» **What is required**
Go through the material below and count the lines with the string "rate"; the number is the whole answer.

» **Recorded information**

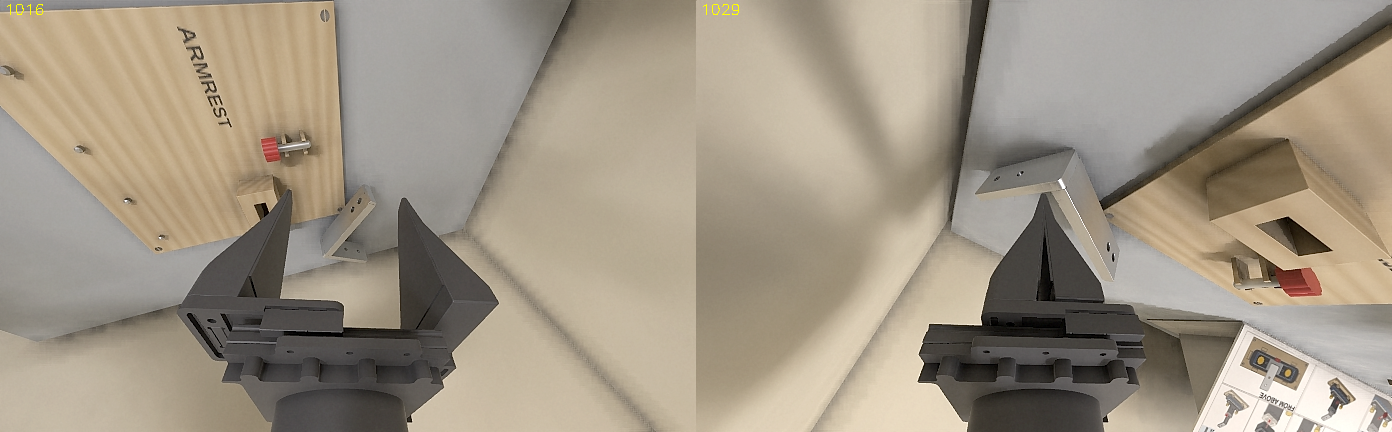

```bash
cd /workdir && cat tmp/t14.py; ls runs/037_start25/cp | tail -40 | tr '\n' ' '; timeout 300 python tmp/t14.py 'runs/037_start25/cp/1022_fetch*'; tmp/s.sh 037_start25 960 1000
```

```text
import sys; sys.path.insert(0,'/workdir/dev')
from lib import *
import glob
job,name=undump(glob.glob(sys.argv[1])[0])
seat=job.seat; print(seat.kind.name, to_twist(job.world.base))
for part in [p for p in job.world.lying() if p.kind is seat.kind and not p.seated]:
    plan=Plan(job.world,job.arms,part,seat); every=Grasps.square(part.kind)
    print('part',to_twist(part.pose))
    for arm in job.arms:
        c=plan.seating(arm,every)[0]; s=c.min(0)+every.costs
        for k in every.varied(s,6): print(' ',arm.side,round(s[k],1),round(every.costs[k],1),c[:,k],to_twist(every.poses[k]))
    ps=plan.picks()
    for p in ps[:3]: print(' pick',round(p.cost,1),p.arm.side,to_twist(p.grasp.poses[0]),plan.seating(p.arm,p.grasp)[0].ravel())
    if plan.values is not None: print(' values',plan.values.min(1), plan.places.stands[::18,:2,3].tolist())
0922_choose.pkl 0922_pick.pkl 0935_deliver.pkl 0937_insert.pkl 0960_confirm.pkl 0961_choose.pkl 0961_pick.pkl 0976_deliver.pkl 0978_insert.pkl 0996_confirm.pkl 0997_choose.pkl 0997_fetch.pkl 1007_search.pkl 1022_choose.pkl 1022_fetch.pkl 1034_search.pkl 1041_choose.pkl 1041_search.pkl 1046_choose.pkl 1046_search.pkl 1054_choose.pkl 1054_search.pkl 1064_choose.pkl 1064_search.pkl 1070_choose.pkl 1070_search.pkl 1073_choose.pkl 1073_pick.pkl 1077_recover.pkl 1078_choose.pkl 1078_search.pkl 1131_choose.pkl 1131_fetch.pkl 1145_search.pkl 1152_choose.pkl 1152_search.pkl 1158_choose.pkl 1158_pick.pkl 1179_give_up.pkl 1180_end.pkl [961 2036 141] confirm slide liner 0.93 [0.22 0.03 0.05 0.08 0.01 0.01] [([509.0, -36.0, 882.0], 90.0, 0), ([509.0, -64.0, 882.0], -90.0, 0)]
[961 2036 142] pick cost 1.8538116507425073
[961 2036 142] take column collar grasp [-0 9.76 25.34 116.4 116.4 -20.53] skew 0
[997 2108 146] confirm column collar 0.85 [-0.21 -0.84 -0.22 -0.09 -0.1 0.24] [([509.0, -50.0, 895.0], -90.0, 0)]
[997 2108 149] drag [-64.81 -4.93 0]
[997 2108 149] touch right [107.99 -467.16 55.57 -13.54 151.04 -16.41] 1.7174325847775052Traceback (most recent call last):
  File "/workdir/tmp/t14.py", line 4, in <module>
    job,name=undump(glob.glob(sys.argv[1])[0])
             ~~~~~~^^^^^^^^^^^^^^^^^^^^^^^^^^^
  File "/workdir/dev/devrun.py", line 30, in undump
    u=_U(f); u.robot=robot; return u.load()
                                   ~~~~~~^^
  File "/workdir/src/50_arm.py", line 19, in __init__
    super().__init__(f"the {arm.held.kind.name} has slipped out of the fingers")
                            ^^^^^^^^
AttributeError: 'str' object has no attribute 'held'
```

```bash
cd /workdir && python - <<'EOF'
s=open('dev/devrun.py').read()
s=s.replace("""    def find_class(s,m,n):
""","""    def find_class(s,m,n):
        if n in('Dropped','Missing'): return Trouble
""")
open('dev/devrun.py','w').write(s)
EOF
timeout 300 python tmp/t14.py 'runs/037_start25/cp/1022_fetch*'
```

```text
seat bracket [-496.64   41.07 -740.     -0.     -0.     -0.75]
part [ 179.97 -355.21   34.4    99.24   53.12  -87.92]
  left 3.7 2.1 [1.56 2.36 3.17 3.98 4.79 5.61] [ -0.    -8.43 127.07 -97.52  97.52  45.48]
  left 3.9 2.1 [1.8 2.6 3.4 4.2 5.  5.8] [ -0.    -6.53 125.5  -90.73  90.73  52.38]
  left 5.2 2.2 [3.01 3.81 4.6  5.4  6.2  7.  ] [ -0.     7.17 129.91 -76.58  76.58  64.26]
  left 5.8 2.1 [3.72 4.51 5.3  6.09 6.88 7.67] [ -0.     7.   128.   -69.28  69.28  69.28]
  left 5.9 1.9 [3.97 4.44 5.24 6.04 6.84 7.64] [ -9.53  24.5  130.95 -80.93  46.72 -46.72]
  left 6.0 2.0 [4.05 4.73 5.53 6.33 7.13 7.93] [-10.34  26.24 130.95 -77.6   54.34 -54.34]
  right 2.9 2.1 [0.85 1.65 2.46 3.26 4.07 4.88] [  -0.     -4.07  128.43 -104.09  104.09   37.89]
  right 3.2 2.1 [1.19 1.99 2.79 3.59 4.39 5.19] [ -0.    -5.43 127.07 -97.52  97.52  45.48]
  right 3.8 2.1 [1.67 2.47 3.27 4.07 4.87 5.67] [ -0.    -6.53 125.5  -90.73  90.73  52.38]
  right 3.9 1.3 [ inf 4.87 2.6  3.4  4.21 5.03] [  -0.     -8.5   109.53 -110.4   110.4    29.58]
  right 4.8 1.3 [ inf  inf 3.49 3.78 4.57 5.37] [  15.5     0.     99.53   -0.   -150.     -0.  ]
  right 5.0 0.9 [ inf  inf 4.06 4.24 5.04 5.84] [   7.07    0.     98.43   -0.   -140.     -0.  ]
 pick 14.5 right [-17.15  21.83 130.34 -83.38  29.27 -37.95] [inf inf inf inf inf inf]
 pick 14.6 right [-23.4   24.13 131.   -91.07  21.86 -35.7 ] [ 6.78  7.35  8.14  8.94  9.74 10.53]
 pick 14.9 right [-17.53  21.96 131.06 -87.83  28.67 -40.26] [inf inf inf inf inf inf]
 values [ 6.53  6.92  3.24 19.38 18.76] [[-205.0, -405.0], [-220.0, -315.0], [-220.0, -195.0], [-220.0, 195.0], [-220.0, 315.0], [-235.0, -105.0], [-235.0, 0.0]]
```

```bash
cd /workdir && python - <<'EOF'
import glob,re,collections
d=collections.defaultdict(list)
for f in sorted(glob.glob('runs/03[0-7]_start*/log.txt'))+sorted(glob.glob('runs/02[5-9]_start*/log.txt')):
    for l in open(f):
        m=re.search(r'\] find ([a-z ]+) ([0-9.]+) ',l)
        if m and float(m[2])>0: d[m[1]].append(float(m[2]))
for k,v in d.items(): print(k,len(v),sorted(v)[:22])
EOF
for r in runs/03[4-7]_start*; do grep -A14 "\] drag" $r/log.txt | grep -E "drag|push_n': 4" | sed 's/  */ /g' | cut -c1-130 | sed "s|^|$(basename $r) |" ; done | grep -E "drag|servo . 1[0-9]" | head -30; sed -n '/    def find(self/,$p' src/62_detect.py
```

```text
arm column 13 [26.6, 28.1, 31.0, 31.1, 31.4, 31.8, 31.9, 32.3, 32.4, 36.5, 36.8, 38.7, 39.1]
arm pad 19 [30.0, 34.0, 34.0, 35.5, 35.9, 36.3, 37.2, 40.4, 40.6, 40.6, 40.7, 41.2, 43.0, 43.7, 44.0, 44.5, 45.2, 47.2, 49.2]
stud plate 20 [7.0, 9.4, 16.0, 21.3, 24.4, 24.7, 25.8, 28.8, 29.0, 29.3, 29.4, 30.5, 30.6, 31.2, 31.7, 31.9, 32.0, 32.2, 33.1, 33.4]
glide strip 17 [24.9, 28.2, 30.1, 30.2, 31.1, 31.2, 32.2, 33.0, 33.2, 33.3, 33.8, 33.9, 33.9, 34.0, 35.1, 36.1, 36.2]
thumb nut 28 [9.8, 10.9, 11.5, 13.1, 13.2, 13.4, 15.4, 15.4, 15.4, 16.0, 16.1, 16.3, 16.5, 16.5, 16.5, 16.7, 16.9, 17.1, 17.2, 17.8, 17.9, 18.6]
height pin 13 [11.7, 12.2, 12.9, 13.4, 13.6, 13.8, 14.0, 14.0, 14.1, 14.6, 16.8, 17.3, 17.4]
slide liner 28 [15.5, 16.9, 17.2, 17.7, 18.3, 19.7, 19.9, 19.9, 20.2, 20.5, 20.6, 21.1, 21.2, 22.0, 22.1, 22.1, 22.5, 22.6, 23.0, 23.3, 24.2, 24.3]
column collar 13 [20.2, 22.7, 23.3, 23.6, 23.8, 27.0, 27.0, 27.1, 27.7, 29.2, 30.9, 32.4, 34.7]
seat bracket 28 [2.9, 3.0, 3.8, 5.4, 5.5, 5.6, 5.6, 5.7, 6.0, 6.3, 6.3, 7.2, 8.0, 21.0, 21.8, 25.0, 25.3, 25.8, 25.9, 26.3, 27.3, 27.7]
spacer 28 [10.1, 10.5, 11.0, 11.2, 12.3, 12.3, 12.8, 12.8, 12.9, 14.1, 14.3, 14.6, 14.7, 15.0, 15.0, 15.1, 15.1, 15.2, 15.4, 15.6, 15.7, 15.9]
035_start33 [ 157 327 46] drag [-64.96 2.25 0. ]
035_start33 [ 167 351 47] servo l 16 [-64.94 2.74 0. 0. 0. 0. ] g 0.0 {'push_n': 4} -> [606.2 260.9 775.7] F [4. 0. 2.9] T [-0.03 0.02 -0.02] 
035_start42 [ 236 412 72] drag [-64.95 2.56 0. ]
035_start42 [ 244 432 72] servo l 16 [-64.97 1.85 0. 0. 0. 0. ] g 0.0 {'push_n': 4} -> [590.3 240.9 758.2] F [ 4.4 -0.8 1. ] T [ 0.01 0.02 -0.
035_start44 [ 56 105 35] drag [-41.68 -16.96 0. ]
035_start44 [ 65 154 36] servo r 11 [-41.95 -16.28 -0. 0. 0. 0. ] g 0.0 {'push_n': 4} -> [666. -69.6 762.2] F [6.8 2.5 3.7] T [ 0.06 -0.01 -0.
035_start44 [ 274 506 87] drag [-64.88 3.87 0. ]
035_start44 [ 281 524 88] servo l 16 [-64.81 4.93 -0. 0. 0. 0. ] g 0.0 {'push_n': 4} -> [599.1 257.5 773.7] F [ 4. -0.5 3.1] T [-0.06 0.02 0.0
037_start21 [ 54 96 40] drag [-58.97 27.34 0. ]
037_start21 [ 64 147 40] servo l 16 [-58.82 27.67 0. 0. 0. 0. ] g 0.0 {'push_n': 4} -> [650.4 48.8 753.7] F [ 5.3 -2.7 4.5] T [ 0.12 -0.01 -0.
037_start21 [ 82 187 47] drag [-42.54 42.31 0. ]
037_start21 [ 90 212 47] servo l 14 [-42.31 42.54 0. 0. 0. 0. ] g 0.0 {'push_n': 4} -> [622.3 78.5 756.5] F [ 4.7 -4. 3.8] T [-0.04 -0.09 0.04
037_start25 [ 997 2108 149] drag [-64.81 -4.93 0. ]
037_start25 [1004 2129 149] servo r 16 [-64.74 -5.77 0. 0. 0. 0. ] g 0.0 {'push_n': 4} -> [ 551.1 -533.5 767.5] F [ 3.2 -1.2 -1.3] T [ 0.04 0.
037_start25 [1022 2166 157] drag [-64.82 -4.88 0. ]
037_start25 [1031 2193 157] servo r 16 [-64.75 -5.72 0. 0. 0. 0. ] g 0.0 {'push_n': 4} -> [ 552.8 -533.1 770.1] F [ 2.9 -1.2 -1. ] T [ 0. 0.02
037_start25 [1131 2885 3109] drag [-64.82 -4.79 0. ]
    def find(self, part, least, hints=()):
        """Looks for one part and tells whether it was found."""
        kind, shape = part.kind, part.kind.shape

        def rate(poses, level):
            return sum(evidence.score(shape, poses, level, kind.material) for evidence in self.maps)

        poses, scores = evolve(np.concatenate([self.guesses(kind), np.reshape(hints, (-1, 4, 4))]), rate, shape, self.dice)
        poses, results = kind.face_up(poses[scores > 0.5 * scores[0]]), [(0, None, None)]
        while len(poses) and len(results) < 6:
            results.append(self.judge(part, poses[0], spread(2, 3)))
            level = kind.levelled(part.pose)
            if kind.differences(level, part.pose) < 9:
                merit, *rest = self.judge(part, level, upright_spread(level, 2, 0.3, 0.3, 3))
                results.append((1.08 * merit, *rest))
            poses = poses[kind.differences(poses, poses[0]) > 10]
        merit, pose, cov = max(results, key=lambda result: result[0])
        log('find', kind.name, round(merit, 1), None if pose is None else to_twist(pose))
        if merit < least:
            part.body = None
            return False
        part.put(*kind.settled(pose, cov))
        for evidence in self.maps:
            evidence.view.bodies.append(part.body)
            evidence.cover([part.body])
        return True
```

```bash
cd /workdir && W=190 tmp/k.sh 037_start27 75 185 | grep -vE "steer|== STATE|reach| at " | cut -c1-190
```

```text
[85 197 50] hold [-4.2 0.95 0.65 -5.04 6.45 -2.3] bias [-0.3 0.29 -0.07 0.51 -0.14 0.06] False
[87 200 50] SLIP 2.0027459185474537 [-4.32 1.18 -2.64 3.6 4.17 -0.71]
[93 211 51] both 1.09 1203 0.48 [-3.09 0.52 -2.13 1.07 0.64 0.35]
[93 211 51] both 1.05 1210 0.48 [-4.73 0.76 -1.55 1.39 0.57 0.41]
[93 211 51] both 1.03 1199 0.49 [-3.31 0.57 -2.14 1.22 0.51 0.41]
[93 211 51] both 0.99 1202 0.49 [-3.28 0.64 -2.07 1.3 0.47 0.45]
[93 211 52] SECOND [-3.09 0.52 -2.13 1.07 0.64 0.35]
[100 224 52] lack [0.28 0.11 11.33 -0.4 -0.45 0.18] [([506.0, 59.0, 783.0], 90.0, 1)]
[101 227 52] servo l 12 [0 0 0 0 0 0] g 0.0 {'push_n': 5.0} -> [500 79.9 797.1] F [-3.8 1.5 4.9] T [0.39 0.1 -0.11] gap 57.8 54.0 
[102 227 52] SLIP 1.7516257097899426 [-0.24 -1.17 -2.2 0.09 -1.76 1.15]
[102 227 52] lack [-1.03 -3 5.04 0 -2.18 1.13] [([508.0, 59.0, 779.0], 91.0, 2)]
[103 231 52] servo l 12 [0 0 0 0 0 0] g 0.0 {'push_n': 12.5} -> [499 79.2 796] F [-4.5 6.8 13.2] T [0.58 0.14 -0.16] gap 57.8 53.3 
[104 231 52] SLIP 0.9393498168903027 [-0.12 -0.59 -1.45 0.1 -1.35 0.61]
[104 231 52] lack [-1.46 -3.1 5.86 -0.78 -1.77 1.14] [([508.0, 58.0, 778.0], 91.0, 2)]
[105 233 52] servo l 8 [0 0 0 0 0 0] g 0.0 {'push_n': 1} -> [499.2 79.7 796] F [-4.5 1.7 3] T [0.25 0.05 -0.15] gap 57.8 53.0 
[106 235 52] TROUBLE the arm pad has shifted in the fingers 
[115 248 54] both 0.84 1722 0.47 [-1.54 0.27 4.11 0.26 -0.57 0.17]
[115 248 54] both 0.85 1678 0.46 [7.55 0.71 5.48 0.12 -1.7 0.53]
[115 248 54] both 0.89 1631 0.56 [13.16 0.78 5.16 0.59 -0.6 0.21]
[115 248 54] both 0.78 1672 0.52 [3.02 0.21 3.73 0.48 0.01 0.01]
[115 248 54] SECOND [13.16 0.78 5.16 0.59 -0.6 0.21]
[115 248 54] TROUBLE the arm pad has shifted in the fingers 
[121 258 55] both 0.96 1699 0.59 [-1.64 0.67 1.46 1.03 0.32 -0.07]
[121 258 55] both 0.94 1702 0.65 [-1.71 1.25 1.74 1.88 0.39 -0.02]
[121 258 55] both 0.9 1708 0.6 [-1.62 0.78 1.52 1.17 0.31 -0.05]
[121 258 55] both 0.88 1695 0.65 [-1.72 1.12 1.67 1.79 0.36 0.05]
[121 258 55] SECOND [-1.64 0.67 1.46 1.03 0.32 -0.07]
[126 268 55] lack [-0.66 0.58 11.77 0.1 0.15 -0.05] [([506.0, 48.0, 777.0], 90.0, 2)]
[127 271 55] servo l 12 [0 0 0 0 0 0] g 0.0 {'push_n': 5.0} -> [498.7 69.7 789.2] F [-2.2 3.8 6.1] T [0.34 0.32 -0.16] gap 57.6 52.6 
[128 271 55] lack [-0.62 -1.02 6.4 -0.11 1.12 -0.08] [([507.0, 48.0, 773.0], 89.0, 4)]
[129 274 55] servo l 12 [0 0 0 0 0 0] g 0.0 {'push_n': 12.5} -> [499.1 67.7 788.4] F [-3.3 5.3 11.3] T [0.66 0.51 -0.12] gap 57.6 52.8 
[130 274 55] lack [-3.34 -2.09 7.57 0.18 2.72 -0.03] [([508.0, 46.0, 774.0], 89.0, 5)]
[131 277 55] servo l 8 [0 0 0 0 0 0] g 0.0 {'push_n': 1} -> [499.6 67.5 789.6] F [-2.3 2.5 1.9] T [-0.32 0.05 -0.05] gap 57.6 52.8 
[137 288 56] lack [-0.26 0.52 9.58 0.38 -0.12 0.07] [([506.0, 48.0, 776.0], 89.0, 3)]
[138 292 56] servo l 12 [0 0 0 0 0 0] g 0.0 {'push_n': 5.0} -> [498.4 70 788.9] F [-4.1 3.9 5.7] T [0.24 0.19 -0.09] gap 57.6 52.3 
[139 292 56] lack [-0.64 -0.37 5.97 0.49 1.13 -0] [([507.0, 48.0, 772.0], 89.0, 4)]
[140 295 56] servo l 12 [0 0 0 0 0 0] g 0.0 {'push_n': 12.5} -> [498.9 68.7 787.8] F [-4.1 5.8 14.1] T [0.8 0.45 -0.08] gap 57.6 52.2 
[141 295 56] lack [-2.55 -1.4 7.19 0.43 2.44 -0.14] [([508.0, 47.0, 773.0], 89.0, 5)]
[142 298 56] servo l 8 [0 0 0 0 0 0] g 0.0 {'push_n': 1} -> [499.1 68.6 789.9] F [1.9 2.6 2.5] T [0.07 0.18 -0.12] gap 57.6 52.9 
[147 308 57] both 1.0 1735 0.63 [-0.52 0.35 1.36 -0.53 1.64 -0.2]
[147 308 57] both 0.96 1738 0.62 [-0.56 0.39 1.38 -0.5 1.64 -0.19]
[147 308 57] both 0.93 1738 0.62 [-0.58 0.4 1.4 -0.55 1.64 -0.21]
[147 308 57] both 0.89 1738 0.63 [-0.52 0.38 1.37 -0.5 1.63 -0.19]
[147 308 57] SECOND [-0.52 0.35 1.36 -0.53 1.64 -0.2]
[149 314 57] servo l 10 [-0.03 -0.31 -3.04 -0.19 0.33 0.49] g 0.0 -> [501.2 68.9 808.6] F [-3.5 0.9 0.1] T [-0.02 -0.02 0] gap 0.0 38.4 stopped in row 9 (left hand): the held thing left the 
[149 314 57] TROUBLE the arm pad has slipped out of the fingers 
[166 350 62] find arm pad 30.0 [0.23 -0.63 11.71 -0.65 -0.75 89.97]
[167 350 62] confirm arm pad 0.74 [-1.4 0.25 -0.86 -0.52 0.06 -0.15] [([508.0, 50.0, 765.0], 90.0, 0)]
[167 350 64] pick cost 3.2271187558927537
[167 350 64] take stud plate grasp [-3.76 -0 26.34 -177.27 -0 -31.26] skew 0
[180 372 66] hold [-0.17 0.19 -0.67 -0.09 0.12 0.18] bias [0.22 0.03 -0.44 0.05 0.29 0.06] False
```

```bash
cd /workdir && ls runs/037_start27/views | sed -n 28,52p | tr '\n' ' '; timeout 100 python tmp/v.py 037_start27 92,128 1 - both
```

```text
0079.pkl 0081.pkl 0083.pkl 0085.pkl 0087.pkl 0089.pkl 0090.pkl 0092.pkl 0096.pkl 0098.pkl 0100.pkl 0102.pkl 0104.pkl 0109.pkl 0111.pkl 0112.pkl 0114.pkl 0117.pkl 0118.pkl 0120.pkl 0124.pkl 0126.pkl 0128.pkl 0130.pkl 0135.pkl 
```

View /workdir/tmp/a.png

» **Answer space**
2